Все другие рассказы того времени полны такого же звучания. Это ничего, что где-то завшивевшие, голодные армии занимаются братоубийством, что в городах трупы валяются по улицам, что глубокая ножевая рана нанесена самому пишущему, и каждый раз раскрывается, когда со стены устремляет взор полудетское молодое лицо одного из «мучеников времени». «Многое сожжено, попалено, как в видимости, так и в душе. Но мы живем. И мы за что-то заплатили; за свои неправды, за прошедшее. Меч Немезиды многое сразил. Но, все-таки, живем. И даже чай пьем на террасе». Все надо позабыть, простить, быть кротким и добрым. Надо «узнать Ее, чьей ризой эфиротканной все одето, заворожено, струится. Все струится с иным смыслом, выше нашего».
Зайцев не отвергает разума, не следует древнему книжнику: «высочайшего себе не изыскуй, глубочайшего себе не испытуй»; все позволяет испытывать и познавать, только о «смысле выше нашего» постоянно помнит. Смирение подобает человеку, сознание своей малости. Оттого, сам он, так иконописно тих и прост, слишком даже прост для своей культуры и опыта. Какую жизнь пережил, сколько видел, перечувствовал, передумал! Но не умничает. Над муравейником нашей жизни различает всегда нечто полное иного значения, иных устремлений, не совпадающих с нашими.
Особенно ясно открылось это ему в голодные годы, в деревне. Можно записывать на сходке, сколько кто посеял, что собрал, сколько отдал, куда везти; можно знать, что впереди голодная зима, но не этому отдавать душевные силы, не это реальность. Реальность — это детские глазенки и знакомые косички, что вдруг выглянут из-за ракиты, захлебывающийся рассказ о поездке в ночное, тихий вечер в полях. «Привет бесцельному. Глазам, ребятам, играм, ветерку, облаку, благоуханию ... «Жизнь, как она есть» — долой!»
⁂
В послеоктябрьское время, главным образом за границей, Зайцев приобрел особенное значение. Мы, новые эмигранты, заключили об этом, прежде всего, по устной легенде. Имя его услышали в числе первых писателей эмиграции. Кое-кому из нас оно было известно и в России. Там, в библиотеках, у букинистов, можно было еще встретить разрозненные тома его произведений; знали это имя и те, кто любил перелистывать дореволюционные журналы. Он представлялся писателем, успевшим приобрести известность, но не успевшим завоевать славы. И вот оказалось, что пропавший без вести, он живет ныне в Париже и, кажется, к нему пришла та слава, которой еще не было на родине. Он не модный, ни под какой лампой не заседает, не пишет под Пруста, не сюрреалист, но он один из тех, кого читают. Любят за какой-то дар утоления. Я знал людей, для которых чтение его произведений было потребностью. В годы появления Зайцева в литературе, русский читатель жаждал бури, мятежности, безумства храбрых, разлива страстей. Тогда он вряд ли понимал и ценил скромного, начинавшего писателя. «Зайчик, душка, ты опять мармелад свой развел? — говорил ему Сергей Глаголь. — Ты мне дай, чтобы с жутью...»
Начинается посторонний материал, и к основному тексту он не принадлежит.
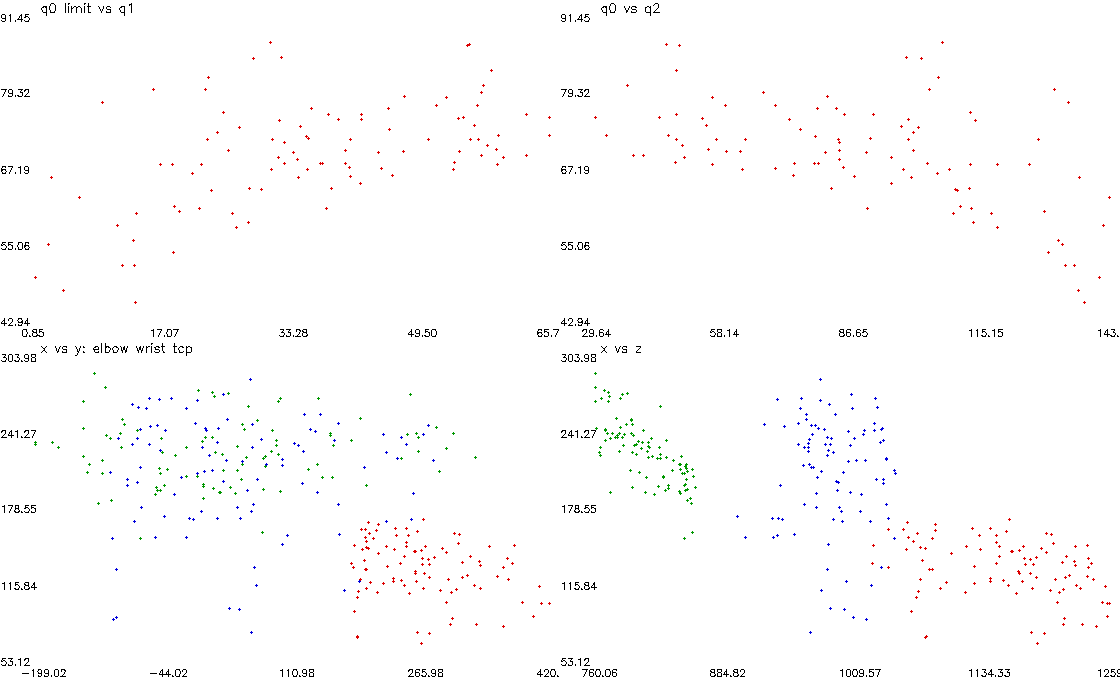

Только когда, в самом деле пришла жуть, когда грянула настоящая буря, закрутившая и разметавшая всех кощунственно ее призывавших, когда оглушенные, обезумевшие очнулись они в разных частях света — почувствовали всю значительность образа кротости и благодати, явленного в творчестве Зайцева. Причастием показался его «мармелад». Как путники на огонек отшельнической кельи потянулись на его тишину. Хотелось его незлобия, смирения, душевной мягкости, акварельной ясности. Полюбили и героя его книг, всегда неизменного, под какими бы именами ни выступал. Это Платон Каратаев с университетским образованием, с душой артиста, влюбленный в Италию, в Данте, славящий красоту и любовь. Есть какая-то закономерность в том, что и у Толстого, и у Зайцева он является на фоне крови, ужаса, катастроф. Повидимому это и есть истинный его фон, на всяком другом он бы потерялся. Чем свирепее ураган, чем нестерпимее мучения, тем настоятельнее потребность в поэзии умиротворения, в прислушиваниях сердца к струению «эфиротканных» сфер — иной, высшей жизни. Вот почему «Тишайший», как назвал Зайцева Пьер Паскаль, для многих является самым современным писателем.